Why do we remember seemingly unimportant facts like this, but not the details of a client brief, our boss’ feedback, or those hot exam tips the lecturer gave us in the last week of class?
The answer is this:
Meaning → memory
We remember what is meaningful.
Our brain takes meaningful information and meshes it into a web of past experiences, emotions, and knowledge. It’s like meaningful information is covered in velcro, and it just straps right in.
But without meaning, new information is way too slippery. In fact, even Masters of Memory like professional chess players can’t grab hold of new info if it isn’t meaningful.
How to mess with a Chess Master
In one study, chess players were given five seconds to look at a chessboard set up with pieces placed in realistic game positions. Then, the players were given an empty board and asked to replicate what they just saw.
The chess players who were masters and grandmasters could replace an average of sixteen pieces correctly on the board. Novices only got three pieces. Pretty impressive, right?
Plot twist:
The pieces were then arranged on the board randomly, with no playable meaning. In that situation, the masters completely lost their memory advantage. In fact, they remembered the piece positions just as poorly as the novices did.
Even chess masters don’t have amazing memories for everything. They have amazing memories of what is meaningful to them.
Making meaning in practice
Okay, so I can remember every line of Andre 3000’s rap in Roses because it meant something to me at the time (trying to impress a Year 6 crush, I guess…)
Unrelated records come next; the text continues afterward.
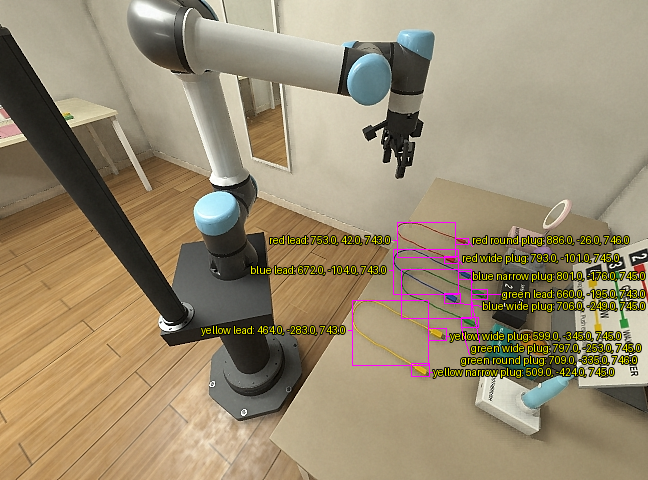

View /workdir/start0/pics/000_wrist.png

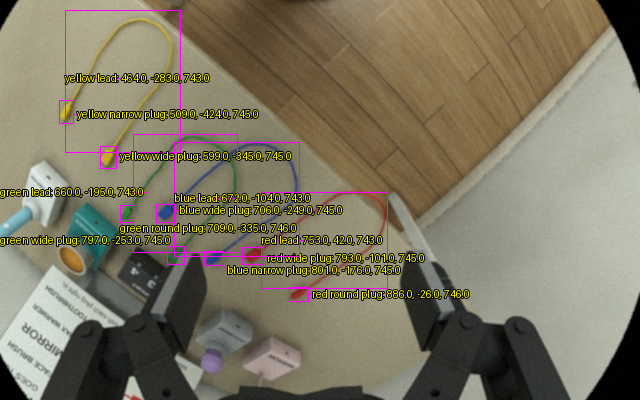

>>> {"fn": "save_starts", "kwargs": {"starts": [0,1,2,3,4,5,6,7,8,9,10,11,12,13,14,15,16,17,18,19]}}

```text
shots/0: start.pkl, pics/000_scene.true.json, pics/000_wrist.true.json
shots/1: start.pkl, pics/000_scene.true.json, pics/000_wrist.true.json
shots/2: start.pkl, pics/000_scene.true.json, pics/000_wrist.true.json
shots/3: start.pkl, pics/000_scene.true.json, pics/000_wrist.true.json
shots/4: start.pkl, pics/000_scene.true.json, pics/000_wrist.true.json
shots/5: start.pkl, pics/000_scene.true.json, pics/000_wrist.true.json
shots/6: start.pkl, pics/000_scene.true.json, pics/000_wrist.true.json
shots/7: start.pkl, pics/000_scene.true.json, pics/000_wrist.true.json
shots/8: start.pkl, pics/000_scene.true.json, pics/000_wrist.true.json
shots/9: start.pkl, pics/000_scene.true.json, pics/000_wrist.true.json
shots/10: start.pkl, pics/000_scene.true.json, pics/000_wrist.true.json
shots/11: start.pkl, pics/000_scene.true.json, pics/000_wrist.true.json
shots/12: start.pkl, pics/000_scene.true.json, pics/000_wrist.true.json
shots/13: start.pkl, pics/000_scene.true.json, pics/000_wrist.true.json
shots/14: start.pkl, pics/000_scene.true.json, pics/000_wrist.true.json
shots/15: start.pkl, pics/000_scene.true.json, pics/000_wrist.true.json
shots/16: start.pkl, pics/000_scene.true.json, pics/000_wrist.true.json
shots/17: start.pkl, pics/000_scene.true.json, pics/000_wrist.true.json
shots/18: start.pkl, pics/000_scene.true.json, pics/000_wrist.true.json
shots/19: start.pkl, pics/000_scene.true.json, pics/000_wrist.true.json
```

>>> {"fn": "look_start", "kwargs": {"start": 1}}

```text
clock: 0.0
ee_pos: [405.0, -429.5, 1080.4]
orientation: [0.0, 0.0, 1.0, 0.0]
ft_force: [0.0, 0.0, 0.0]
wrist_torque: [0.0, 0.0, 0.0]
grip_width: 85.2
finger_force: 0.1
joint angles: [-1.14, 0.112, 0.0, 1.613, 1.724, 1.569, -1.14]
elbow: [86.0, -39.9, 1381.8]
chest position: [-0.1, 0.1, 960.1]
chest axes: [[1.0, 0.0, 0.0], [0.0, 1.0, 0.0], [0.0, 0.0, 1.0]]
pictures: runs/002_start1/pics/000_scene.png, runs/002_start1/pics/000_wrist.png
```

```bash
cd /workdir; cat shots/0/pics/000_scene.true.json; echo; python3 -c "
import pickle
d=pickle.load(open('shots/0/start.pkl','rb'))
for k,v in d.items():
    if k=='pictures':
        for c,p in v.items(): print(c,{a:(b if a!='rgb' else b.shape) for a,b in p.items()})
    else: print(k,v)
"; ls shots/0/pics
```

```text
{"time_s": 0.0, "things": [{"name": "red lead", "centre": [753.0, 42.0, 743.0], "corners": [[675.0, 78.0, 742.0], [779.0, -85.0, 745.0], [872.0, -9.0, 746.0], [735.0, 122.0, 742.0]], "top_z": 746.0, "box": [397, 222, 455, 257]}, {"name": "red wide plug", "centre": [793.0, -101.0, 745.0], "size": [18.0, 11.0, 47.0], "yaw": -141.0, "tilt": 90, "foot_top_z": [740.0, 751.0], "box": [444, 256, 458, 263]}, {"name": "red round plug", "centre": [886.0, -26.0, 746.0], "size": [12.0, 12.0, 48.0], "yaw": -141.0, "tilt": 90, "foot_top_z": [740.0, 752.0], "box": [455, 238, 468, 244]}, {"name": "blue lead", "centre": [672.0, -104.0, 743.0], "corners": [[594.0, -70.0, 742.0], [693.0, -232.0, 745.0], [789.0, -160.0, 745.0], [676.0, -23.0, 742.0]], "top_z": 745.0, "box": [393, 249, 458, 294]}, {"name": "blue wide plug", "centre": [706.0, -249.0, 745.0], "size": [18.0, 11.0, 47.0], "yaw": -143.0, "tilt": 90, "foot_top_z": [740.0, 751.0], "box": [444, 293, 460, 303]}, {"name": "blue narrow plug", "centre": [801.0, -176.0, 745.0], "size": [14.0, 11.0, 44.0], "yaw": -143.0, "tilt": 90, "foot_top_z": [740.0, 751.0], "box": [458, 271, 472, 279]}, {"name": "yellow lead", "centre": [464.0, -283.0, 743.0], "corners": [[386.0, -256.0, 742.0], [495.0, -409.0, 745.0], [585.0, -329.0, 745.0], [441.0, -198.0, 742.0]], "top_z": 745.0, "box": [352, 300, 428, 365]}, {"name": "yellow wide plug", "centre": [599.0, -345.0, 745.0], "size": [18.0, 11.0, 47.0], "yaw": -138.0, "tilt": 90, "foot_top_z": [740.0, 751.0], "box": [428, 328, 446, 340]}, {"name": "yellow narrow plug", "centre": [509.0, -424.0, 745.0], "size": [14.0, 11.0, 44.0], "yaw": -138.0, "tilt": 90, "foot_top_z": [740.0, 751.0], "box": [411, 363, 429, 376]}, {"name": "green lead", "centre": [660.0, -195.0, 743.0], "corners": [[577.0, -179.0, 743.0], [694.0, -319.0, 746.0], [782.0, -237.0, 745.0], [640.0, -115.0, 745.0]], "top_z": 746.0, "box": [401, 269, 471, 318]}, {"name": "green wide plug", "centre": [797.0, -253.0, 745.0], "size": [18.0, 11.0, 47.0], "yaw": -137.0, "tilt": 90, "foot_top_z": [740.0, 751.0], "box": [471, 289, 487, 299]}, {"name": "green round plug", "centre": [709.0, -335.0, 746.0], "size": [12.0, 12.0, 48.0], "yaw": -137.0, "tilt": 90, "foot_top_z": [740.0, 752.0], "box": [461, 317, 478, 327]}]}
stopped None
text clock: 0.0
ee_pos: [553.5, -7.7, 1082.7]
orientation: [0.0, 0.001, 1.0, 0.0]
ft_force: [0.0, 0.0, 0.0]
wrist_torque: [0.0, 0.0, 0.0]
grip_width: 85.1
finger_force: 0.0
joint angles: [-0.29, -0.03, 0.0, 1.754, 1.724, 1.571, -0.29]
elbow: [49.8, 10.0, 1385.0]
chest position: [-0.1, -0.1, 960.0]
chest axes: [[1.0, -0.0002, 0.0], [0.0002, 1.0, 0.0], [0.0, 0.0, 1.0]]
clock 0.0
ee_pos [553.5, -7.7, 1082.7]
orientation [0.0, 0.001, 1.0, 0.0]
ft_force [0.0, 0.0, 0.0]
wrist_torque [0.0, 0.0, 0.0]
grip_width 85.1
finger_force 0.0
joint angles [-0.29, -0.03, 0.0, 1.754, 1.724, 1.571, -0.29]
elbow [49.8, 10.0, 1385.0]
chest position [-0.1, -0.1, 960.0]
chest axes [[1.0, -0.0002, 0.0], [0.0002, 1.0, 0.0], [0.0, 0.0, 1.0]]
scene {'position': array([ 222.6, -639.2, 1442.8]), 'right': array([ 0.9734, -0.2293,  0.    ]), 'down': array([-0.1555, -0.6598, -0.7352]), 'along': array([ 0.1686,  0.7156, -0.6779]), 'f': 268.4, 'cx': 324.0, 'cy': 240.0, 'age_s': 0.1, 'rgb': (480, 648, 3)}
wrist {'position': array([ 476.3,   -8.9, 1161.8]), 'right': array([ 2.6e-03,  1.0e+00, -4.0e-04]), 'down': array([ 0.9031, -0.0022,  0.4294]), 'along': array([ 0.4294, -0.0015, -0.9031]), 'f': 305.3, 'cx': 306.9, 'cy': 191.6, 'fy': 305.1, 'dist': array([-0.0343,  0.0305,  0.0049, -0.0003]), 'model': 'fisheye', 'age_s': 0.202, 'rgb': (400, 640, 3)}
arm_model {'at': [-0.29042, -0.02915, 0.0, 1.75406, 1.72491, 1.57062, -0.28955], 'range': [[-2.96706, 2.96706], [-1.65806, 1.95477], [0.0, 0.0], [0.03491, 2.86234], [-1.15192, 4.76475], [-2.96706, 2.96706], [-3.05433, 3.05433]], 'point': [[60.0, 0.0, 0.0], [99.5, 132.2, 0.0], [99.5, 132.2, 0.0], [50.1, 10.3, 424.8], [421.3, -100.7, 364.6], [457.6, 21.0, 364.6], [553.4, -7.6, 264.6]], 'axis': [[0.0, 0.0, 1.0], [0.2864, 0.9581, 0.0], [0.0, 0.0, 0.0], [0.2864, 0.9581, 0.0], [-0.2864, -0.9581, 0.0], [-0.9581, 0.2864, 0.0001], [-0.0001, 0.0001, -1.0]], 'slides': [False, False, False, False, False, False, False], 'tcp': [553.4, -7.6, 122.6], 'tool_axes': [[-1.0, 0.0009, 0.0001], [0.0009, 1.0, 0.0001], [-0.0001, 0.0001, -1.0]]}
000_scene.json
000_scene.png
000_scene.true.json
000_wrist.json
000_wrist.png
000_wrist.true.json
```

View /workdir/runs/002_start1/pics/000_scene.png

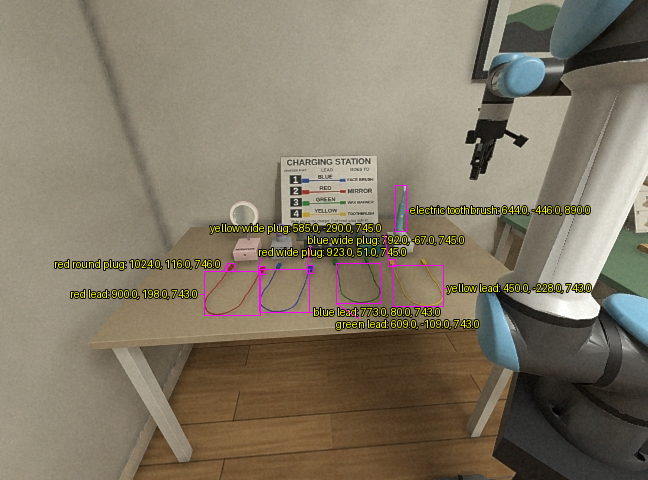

But not everything you read is meaningful, right?
Well, that doesn’t mean it can’t become meaningful.
We have the power to create meaning for just about anything. And the following techniques can help:
- Learn to teach. Stuff suddenly becomes more important if we know we have to teach it to someone else. If you imagine translating new information into relatable concepts your friend or spouse can understand, you are much more likely to retain that information. Learn as if you are going to teach, and your learning will have meaning. (Don’t forget to actually back someone into a corner and go on a diatribe about all the cool new stuff you just learned).
- Make it about you. Are you more likely to remember the last time you cleaned the kitchen, or the last time your spouse did? Psychologists call this the superiority illusion, and it shows that our brains store more information about ourselves than others. You can leverage this effect to give meaning to new information by making it about you. Neuroscientist Lisa Genova suggests that you “make what you’re learning personal. Associate it with your personal history and opinions, and you’ll strengthen your memory. If you play a starring role in what you’re trying to remember, you’ll be more likely to remember it.”
- Elaborate. Scientists suggest that good learners leverage the power of elaboration. Elaboration means connecting what you’re learning to what you already know, which enhances its meaning. Visualization is a powerful way to do this. For example, you might try and learn the structure of an atom by imagining the solar system. Elaboration is all about making connections between what you’re learning and what you already know, and if you can make those connections visual, you’ll strengthen the ties.
Becoming a meaning-maker will turbocharge your learning. And it works for everything — from trying to remember important course material to the lyrics to a new song. Meaning matters.
The Wrap-up
To turbocharge your learning:
- Strengthen your attention muscles with breathwork, deep work time, and focus practice.
- Test yourself on what you’ve learned, rather than re-reading or highlighting massive chunks of text. Test yourself quickly in the middle, and at the end, of learning anything important.
- Make new info meaningful by teaching it to others, finding ways to make it about you, and making connections — especially visual ones — to stuff you already know.